Behavioral Health Workforce: Quality Assurance Practices in Mental Health Treatment Facilities
Authors

Laura J. Sherman, Ph.D., Sean E. Lynch, Ph.D., L.C.S.W., Catherine G. Greeno, Ph.D., and Elizabeth M. Hoeffel

Introduction

    
Nationwide, there is concern about shortages, retention, and training in the behavioral health workforce.1,2 Tremendous changes have occurred in recent years in the way mental health services are delivered, suggesting that mental health workers may need support and supervision to help them keep pace with changing practices.3 In the field of mental health, research is developing and supporting new and innovative treatment strategies, but practitioners may not be able to deliver these important evidence-based practices without training.4,5 The Annapolis Coalition, a prominent public-private partnership devoted to understanding and addressing the behavioral health workforce crisis, supported in part by the Substance Abuse and Mental Health Services Administration (SAMHSA), has made the improvement of training and staff education a primary goal.1

Members of the behavioral health workforce benefit from continued training and clinical supervision to maintain high-quality services. In addition, these practices may prevent staff from experiencing burnout2 and may assist in overcoming challenges in retention of qualified workers. For example, positive leadership (i.e., transformational leadership) has been shown to serve as a protective factor in community mental health providers' emotional exhaustion and turnover.6 Mental health treatment facilities can play a key role in supporting their workforce through training and supervision practices. 

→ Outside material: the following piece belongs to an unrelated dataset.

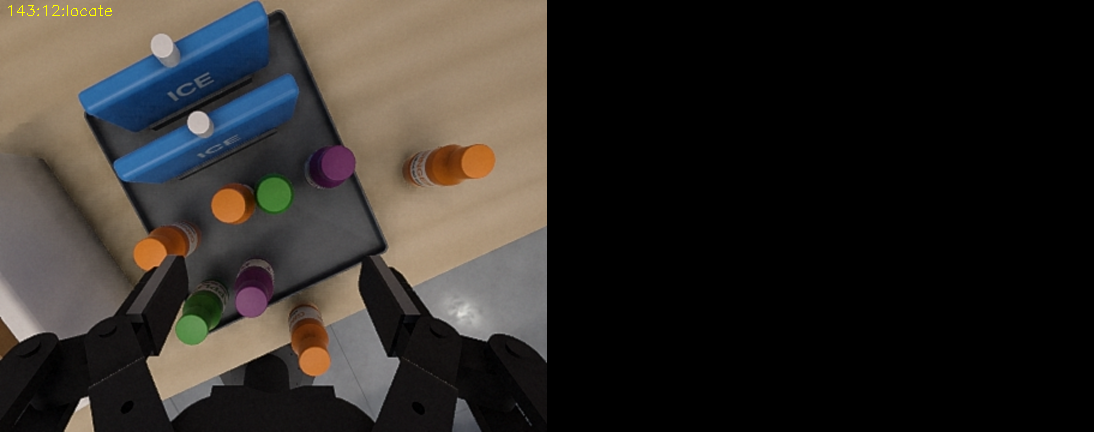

This issue of The CBHSQ Report focuses on quality assurance practices related to the behavioral health workforce that are used in specialty mental health treatment facilities in the United States (a companion report on substance abuse treatment facilities is also available). These practices include monitoring continuing education requirements for professional staff, regularly scheduled case review with a supervisor, and regularly scheduled case review by an appointed quality review committee. This report uses data from the National Mental Health Services Survey (N-MHSS) to describe the number of mental health treatment facilities that use these quality assurance practices related to the behavioral health workforce as standard operating procedures. In addition, this report examines whether the use of these practices differs by facility characteristics and by state in the United States (including territories and the District of Columbia). 

Data and Methods

N-MHSS, conducted by SAMHSA, is an annual7 survey of all known public and private mental health treatment facilities in the United States. N-MHSS is the only source of national and state-level data on the mental health services reported by publicly and privately operated specialty mental health treatment facilities. N-MHSS is used to collect basic data on the number, location, and characteristics of specialty mental health treatment facilities and the people they serve throughout the 50 states, the District of Columbia, and other U.S. jurisdictions.8 N-MHSS is a point-prevalence survey that provides a picture of facilities' activities on a typical day but may not represent the full scope of practice in a given year.

The 2010 N-MHSS data are used for this report.9,10 There were 10,374 eligible mental health treatment facilities that responded to the survey. The response rate was 91.2 percent. Basic facility information, service characteristics, and client counts were reported for 9,139 of the 10,374 facilities. This report examines use of three types of quality assurance practices: (1) monitoring continuing education requirements for professional staff, (2) regularly scheduled case review with a supervisor, and (3) regularly scheduled case review by an appointed quality review committee. There was some missing data for each quality assurance practice; the numbers of facilities reporting data for each practice were 9,117, 9,116, and 9,101, respectively. There was also some missing data for facility characteristics (facility operation and service delivery setting). The percentages described in this report were calculated using available data for each analysis presented, and the totals used to calculate the percentages are listed in the tables.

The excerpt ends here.